What Converts Are Rarely Told
LDS baptism is not the same act as Christian baptism in the historic, orthodox sense. In historic Christianity, baptism is a public declaration of faith in the atoning work of Jesus Christ — full stop. In LDS theology, baptism is the gateway into a system with extraordinary additional claims: that God the Father has a physical, exalted body; that humans may progress to become gods; that the priesthood authority was lost from the earth and restored through Joseph Smith; that proxy ordinances performed in temples can posthumously redeem the dead; and that salvation in the highest sense is unavailable to those outside the LDS covenant structure.
Reports from multiple missions document missionaries approving baptisms for converts who had not attended even a single sacrament meeting, despite the Preach My Gospel manual cautioning that converts should have attended “several” services, internalized teachings on the Law of Chastity and the Word of Wisdom, and met with the bishop before baptism. Extreme cases in Brazil have involved missionaries baptizing converts the same day they began receiving lessons. When this is the catechetical standard being applied to mass baptism events in West Africa or the South Pacific, the notion that converts have grasped LDS-specific soteriology — let alone embraced it — is implausible.
The Underlying Issue: Numbers as Validation
The LDS Church, from its founding, has treated numerical growth as theological proof. President Nelson’s phrase “the best is yet to come,” echoed in General Conference, carries an implicit argument: God is vindicating this church through its expansion. But institutional growth is not doctrinal validation. Islam, Pentecostalism, and numerous heterodox movements have each experienced explosive growth in the Global South through similar social dynamics — rapid mobilization, tangible community benefits, and minimal theological barriers to entry.

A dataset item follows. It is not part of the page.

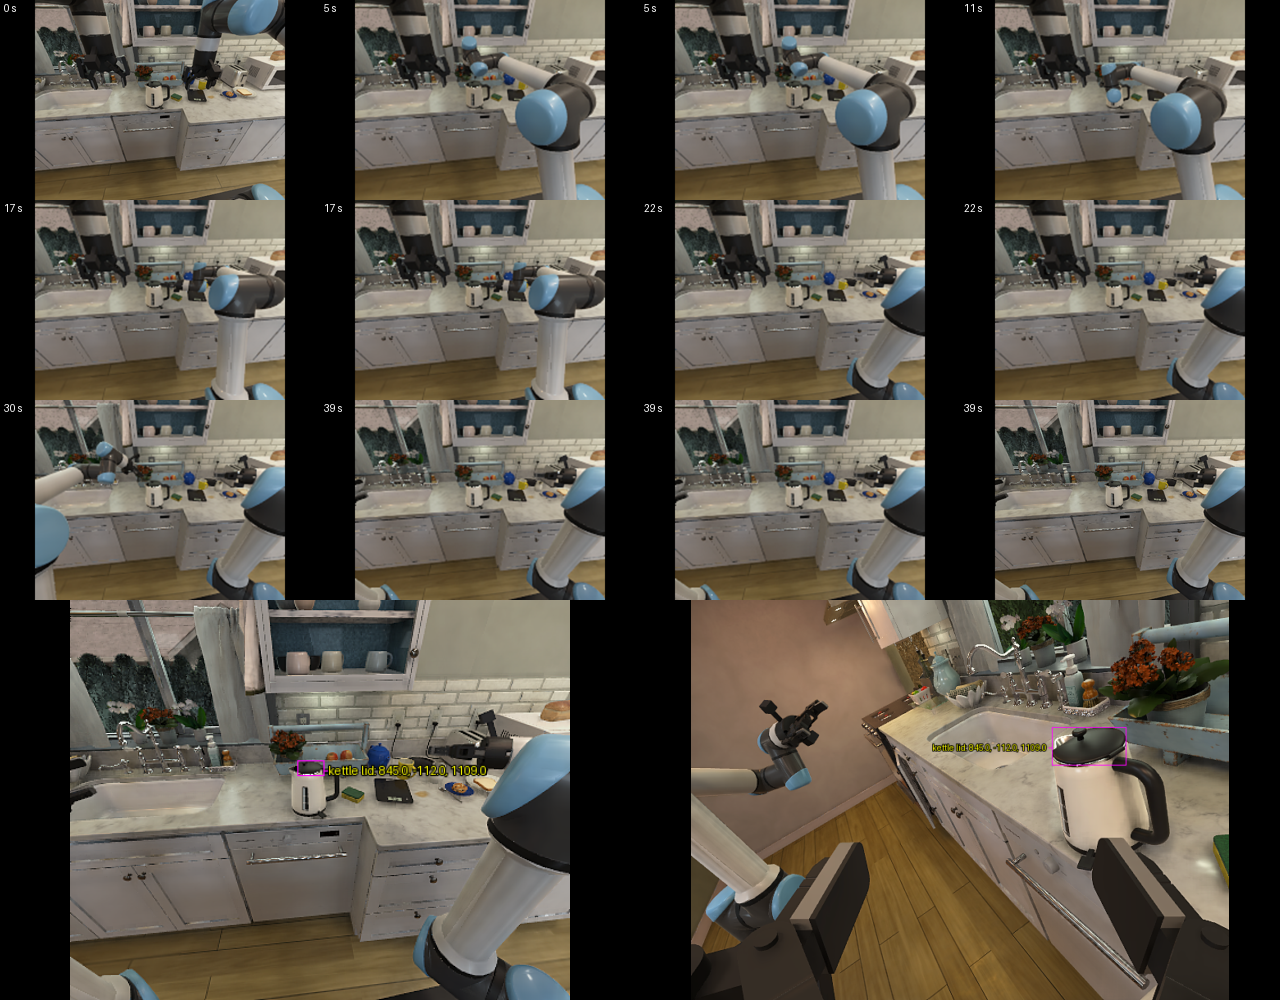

Even internal analysis acknowledges that LDS member activity rates in most countries remain at only 15 to 25 percent of nominal membership, meaning that on any given Sunday, three out of four people on the rolls are absent. When gross baptism numbers far outpace net membership growth, the gap represents not harvest but churn.
The Evangelical Response
For the Christian apologist engaged with LDS neighbors, this data should sharpen both concern and compassion. The hundreds of thousands being baptized into the LDS system each year deserve to encounter the full weight of what they are committing to — and the genuine biblical alternative. Baptism in the New Testament is the result of repentance, faith, and understanding (Acts 2:38; Matthew 28:19-20). It is not a cultural rite of passage administered by young missionaries on quota. The Great Commission was never to baptize millions and lose them. It was to make disciples — people formed by the Word, sustained by community, and grounded in the finished work of Christ.
Record numbers are not the same as a record harvest. They are a call to ask harder questions — and to ensure that when people do encounter the living Christ, they encounter Him whole.